第五十一章 誰迷暈了我

我再挖深了一點,除了鴨身之外鴨脖子鴨頭都露了出來,不過這隻石頭鴨子沒有眼珠子,真是可惜。隨後我把泥土填了起來,填平後又在不遠的地方移植草皮回來蓋住,隻要三天便能長好,別人就不會發現這裏被挖過。

不知道王研究員是否發現了這鬼崽嶺還有什麽別的東西,她有沒有和我一樣做了那個古怪的夢。我騎上了摩托車,趕往張村長的村子,想找王研究員私底下問一些她昨晚到鬼崽嶺的事。雖然知道她不會說,但我現在可是也有自己的發現,便可以和她從各自嘴裏交換過來。

開著摩托車不到十分鍾,我就到了張村長的村口,進村後發現他家沒人在家,大門緊閉著。
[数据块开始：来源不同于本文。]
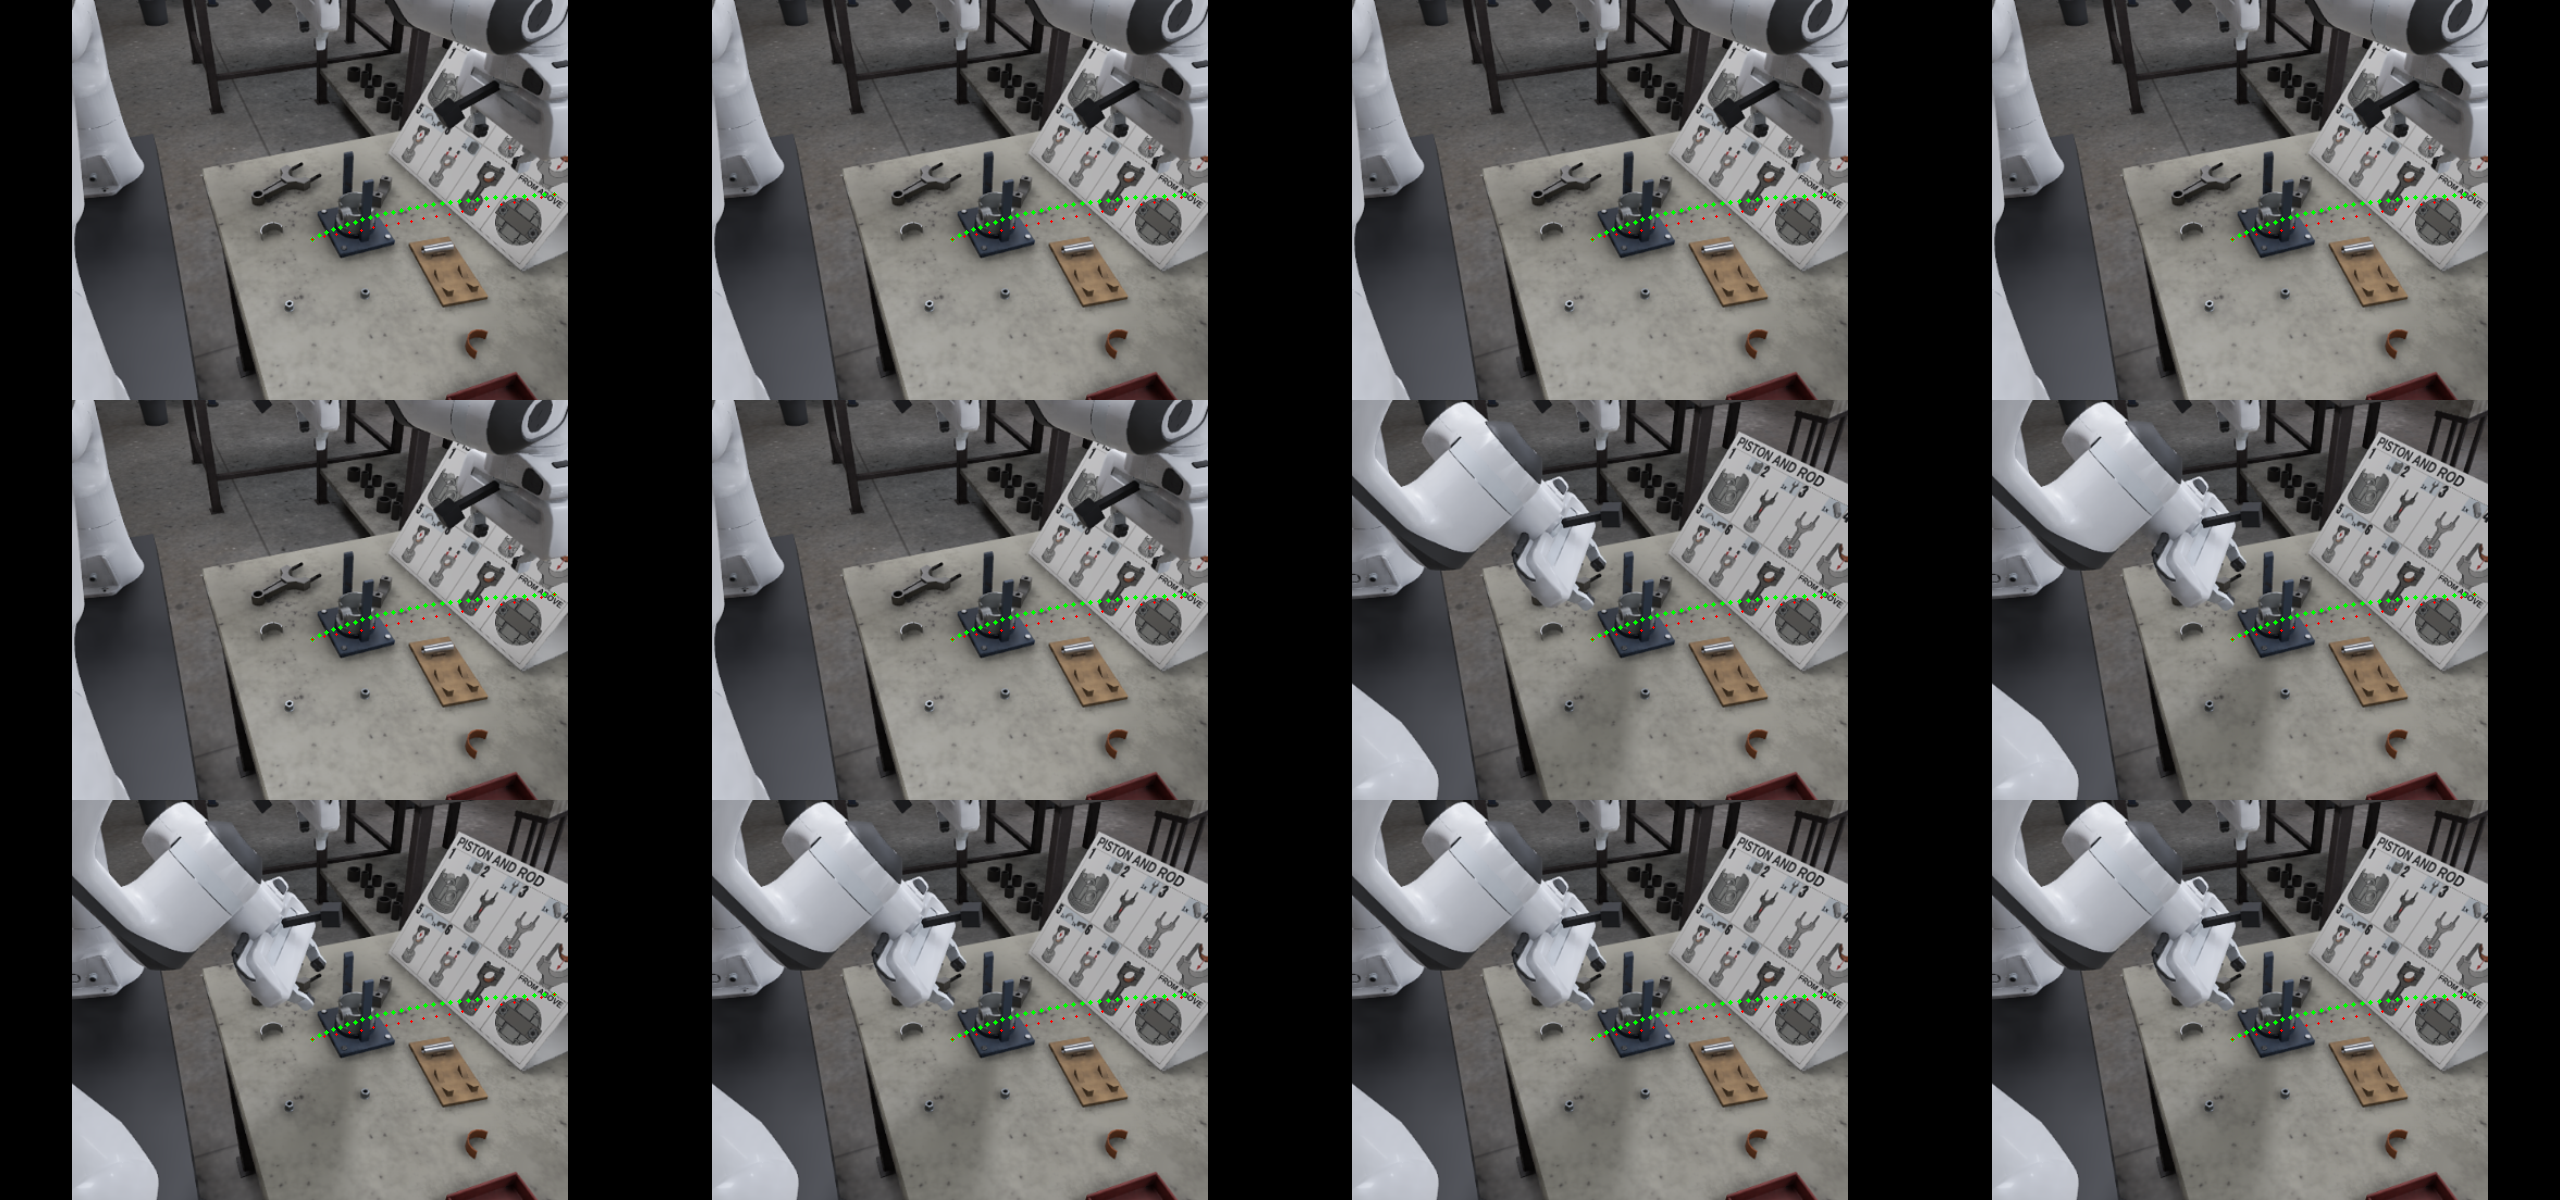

我就坐在屋門口等,心想著他們可能又下地去了吧!等煩了又到處溜達最後到了河邊。此時雖然已經天熱,但是這裏的人都被謠言嚇怕了,河裏見不到一個遊泳的人,要不我真想下去遊遊水。村民們並不知道吃肉的就是沙子,他們傳出各種版本的怪物都有,什麽水猴子啊!大水蛇啊!

從河邊又回到張村長家,此時他已經回來了,但並不見王研究員的蹤影。張村長見到我又回來很高興,開了門把我請進屋,坐下兩人喝著茶開始吹起牛來。

上次吃肉河沙的事件張村長全程都有參與,所以這次我也和他開門見山的說了,當我說到鬼崽嶺的時候,張村長反應誇張,連手裏的茶碗都掉到了地上去。

我笑張村長反應不用那麽誇張吧!是不是曾經在鬼崽嶺遇到過什麽,給你心裏留下陰影了。張村長笑了下,反問我在鬼崽嶺看到了什麽,我說我什麽都沒看到(其實我看到了個石頭鴨子,這我肯定不會亂告訴別人)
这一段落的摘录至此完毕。